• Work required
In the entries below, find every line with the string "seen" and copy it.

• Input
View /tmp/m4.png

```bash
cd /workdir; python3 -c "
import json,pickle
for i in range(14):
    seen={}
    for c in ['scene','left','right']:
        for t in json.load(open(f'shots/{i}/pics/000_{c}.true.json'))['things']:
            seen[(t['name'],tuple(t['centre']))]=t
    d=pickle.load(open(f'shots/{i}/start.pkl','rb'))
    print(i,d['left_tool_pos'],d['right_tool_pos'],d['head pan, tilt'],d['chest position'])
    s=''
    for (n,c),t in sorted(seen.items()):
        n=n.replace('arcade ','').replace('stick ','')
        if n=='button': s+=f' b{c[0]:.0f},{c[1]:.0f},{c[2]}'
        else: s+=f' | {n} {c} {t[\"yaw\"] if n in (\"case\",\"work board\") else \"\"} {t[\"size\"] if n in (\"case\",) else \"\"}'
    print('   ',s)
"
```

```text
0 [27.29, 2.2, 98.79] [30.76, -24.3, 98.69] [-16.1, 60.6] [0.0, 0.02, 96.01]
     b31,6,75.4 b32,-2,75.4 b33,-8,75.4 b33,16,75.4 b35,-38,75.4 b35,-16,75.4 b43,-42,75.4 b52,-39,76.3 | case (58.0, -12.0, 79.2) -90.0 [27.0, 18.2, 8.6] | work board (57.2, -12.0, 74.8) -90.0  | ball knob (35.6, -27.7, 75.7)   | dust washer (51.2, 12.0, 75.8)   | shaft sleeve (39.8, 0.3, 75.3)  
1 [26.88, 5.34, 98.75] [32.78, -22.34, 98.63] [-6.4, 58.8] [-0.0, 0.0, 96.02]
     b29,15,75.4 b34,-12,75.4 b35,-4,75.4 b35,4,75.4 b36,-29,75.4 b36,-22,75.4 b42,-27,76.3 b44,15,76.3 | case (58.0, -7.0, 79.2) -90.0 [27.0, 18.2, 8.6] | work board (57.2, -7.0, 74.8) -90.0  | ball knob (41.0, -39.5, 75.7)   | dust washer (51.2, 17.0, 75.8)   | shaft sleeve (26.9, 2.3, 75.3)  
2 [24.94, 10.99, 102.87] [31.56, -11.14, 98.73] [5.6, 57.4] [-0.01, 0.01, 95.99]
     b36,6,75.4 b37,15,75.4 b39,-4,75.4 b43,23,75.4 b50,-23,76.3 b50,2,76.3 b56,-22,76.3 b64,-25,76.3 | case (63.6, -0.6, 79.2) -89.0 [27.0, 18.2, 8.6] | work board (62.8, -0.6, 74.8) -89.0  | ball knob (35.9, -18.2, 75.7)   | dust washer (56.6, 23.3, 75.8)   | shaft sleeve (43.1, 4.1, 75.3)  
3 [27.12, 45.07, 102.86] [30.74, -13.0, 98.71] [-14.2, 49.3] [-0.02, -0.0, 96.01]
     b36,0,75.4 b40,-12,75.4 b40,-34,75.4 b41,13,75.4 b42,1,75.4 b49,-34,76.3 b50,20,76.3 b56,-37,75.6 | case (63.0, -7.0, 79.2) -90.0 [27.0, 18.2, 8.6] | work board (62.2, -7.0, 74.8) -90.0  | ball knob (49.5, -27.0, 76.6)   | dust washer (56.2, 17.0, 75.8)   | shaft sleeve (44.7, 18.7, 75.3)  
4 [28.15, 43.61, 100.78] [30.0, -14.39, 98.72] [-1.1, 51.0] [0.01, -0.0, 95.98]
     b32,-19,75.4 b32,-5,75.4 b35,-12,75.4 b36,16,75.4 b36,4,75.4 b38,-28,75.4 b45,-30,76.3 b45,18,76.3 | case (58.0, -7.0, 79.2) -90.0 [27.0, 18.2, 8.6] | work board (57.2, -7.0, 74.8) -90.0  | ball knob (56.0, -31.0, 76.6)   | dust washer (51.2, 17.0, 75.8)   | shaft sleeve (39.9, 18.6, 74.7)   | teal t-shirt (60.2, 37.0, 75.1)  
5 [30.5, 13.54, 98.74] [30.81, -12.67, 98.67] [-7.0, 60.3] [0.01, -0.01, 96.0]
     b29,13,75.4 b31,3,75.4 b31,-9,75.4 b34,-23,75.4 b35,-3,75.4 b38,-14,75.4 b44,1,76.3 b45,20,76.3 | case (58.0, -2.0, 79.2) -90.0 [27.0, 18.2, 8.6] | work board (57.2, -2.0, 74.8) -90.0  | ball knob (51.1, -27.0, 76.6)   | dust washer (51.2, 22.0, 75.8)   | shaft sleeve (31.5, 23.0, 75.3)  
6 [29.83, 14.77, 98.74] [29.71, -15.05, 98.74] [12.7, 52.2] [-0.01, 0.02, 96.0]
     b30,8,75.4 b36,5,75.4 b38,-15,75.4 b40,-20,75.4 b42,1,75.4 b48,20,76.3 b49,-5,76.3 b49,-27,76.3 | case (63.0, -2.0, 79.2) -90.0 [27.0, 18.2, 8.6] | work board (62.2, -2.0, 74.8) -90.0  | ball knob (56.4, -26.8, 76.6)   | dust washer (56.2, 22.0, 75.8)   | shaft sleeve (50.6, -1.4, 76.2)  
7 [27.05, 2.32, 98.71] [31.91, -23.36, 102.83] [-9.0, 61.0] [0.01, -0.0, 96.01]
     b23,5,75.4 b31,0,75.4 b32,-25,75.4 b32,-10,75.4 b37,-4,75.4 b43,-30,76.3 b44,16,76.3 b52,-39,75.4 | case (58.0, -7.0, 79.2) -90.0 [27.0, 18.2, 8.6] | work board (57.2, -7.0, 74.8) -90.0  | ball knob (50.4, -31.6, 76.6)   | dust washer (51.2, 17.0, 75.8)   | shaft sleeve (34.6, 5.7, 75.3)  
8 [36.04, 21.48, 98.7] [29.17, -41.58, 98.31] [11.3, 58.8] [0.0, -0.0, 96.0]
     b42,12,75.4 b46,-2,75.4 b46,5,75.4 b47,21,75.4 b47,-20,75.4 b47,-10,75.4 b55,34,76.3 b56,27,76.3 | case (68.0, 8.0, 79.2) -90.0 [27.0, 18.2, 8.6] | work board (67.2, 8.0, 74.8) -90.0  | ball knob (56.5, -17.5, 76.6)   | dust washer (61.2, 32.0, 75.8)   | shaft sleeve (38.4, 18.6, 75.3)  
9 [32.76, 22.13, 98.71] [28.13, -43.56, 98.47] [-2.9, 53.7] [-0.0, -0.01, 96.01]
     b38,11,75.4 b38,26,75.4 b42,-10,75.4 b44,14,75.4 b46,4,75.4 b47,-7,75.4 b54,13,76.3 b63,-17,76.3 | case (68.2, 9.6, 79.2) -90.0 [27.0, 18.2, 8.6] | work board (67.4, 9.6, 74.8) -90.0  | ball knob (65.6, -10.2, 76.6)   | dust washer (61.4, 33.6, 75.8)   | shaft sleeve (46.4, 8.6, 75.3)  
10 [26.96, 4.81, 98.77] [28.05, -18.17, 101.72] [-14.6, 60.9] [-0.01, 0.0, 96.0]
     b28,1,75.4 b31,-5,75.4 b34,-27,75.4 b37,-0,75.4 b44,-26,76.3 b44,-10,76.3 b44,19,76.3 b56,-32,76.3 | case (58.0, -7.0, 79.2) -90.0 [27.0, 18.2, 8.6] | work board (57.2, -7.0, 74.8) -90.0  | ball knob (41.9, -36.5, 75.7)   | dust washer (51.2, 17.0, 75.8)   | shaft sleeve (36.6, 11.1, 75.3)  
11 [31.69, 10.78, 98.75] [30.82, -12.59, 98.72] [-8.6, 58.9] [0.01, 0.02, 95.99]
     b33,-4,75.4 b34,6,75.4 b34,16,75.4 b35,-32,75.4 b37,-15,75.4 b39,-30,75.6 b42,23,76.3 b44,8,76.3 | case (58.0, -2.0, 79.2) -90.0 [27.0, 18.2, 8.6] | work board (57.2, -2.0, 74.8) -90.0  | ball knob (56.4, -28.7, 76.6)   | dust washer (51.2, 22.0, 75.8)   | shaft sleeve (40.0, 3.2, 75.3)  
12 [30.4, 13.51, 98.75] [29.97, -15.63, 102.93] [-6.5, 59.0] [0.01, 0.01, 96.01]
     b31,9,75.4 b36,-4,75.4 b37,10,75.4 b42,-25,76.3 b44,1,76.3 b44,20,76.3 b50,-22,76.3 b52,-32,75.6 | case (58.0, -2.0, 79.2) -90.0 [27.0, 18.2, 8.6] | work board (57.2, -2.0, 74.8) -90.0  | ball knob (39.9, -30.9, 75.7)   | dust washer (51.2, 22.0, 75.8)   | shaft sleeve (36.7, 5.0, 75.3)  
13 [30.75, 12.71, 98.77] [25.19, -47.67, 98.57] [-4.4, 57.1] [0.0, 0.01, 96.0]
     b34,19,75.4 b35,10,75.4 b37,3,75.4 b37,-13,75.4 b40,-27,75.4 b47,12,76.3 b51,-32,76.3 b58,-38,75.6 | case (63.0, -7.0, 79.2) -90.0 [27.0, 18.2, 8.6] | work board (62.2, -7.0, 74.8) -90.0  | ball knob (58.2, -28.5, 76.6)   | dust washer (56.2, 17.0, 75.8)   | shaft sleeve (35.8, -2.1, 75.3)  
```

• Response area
    seen={}
            seen[(t['name'],tuple(t['centre']))]=t
    for (n,c),t in sorted(seen.items()):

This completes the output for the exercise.